Citing more than a dozen articles, he accused the newspaper of waging a “malicious and relentless campaign” that destroyed his personal and professional reputation. His attorney, Howard M. Cooper, accused Wedge of shoddy reporting and fabricating a sensational story to sell papers.

Cooper said Murphy had actually expressed concern for the teenage rape victim and asked court personnel and the defendant’s lawyer about making counseling available to her.

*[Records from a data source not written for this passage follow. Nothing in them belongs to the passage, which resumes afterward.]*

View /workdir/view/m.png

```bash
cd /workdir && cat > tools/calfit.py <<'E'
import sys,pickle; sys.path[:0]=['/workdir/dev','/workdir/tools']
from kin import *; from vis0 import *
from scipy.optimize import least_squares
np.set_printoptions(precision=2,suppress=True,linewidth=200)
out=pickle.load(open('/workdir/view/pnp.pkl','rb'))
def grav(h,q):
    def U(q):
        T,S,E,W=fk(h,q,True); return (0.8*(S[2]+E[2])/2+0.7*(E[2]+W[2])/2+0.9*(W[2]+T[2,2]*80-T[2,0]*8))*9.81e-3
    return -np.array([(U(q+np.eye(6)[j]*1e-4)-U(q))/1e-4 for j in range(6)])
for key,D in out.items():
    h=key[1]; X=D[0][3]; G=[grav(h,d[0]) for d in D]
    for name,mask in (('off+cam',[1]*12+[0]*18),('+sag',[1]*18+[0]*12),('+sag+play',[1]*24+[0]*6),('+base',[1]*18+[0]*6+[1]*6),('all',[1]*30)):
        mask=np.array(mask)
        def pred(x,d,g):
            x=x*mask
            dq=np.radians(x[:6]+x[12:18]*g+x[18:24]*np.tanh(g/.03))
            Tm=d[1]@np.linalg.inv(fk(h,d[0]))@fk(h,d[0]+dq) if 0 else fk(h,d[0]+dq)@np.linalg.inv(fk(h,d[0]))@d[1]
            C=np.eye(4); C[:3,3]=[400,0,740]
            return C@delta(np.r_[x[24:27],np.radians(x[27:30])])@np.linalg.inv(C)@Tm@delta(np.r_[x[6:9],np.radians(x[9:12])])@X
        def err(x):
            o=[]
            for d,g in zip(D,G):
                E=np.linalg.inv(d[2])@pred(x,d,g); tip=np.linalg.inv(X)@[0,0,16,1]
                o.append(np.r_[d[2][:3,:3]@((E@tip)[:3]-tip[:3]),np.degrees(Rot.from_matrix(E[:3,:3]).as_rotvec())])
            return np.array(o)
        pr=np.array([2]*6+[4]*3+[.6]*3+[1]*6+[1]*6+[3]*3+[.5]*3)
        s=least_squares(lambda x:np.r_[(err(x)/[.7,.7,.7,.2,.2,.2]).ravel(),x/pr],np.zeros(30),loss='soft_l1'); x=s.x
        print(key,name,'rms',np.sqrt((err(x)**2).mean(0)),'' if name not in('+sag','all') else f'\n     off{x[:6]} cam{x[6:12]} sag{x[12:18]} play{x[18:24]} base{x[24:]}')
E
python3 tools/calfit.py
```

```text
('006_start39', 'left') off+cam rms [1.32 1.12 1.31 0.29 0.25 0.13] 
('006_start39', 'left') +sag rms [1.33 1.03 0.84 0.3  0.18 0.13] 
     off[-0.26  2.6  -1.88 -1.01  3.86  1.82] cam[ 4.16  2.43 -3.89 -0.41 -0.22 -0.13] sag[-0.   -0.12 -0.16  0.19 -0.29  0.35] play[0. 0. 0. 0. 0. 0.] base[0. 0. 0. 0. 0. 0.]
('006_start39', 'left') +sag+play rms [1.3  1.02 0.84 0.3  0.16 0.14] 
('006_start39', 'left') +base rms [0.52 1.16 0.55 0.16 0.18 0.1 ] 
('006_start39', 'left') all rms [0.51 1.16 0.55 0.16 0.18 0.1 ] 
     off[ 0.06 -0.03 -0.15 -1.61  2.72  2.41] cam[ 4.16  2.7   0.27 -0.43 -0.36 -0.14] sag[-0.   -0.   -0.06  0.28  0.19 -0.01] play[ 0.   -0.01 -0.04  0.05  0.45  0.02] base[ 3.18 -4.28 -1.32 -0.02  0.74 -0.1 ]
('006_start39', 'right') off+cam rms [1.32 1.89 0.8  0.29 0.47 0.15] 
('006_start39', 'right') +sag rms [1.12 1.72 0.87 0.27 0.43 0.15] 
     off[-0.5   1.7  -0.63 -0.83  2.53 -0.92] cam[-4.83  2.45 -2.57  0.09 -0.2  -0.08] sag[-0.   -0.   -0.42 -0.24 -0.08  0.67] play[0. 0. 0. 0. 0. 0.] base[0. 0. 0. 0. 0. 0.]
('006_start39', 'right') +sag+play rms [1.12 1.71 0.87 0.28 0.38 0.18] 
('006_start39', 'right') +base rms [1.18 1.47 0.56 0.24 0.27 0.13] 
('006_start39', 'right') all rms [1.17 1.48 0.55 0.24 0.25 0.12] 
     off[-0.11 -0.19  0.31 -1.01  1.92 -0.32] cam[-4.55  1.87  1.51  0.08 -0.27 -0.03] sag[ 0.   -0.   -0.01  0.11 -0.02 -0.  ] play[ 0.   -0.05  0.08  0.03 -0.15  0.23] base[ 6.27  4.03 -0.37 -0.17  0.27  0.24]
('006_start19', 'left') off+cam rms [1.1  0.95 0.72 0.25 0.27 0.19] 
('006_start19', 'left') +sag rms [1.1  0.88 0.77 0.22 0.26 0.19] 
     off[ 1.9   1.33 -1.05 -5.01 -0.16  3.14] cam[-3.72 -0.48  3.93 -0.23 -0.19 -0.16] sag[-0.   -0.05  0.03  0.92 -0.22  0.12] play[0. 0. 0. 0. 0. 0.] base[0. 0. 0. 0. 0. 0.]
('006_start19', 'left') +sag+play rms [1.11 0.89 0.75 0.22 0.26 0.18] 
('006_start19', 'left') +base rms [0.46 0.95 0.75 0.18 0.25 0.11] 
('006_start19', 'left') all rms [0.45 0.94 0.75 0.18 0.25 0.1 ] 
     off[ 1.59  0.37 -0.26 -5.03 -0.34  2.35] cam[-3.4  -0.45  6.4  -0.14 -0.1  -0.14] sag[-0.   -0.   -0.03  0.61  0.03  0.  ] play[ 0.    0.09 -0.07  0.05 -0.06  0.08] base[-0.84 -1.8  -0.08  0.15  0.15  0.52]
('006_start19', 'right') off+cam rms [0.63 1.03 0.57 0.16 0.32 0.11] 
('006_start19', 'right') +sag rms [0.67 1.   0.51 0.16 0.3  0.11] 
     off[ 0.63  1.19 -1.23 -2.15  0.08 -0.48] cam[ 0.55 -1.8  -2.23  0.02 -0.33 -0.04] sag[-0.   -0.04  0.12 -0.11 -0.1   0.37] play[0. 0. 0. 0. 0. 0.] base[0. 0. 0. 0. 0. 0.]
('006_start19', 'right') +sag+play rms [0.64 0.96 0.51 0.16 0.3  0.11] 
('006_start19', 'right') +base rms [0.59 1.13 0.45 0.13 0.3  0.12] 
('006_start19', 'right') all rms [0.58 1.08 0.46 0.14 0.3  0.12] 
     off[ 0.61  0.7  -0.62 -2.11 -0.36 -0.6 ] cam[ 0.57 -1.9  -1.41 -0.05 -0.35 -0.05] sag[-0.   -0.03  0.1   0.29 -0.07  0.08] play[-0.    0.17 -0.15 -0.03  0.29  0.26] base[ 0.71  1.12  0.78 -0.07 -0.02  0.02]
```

“Mr. Wedge and his editors at the Herald disregarded the truth that was staring them in the face,” Cooper said in his closing argument.

Unusual angles in lawsuit
Because Murphy is a public figure, his lawyer had to convince the jury that the Herald knew it was reporting false information or acted with a reckless disregard for the truth, a higher standard than the requirement a nonpublic figure must meet to win a libel case.

The case also was unusual because Murphy’s lawyers used not only the Herald articles, but also comments that Wedge made on national television to try to prove his “malicious state of mind.”

Wedge, the lead reporter on the story, appeared on Fox News Channel’s “The O’Reilly Factor” about three weeks after his first story ran in the Herald, a tabloid with a weekly circulation of more than 300,000.

When host Bill O’Reilly asked Wedge whether he was sure that Murphy said the rape victim should “get over it,” Wedge replied: “Yes. He made this comment to three lawyers. He knows he said it, and everybody else that knows this judge knows that he said it.”

Wedge, however, later said in a deposition that only one of the lawyers heard the comment firsthand and that the two others just repeated it to Wedge. The prosecutor who claims to have heard the comment, David Crowley, said in his deposition that he recalled Murphy saying the words “get over it” but could not remember the judge’s exact quotation.

Murphy has not revealed what he actually said to attorneys, but Cooper said that if the quotation was, “She’s got to get over it,” that would have shown he felt compassion toward the girl.

Wedge testified during the trial that he was certain that the quotation attributed to Murphy was correct. He testified that he never spoke with Murphy before the story ran, but he said he tried to contact the judge to verify the accuracy of the remark and was turned away.

“David Wedge thoroughly investigated Judge Murphy,” M. Robert Dushman, a lawyer for the Herald, said during the trial. “He had reliable sources. Mr. Wedge had absolutely no doubt about the truth.”

Dushman acknowledged “minor errors” in some of Wedge’s reporting but said he did a solid job overall.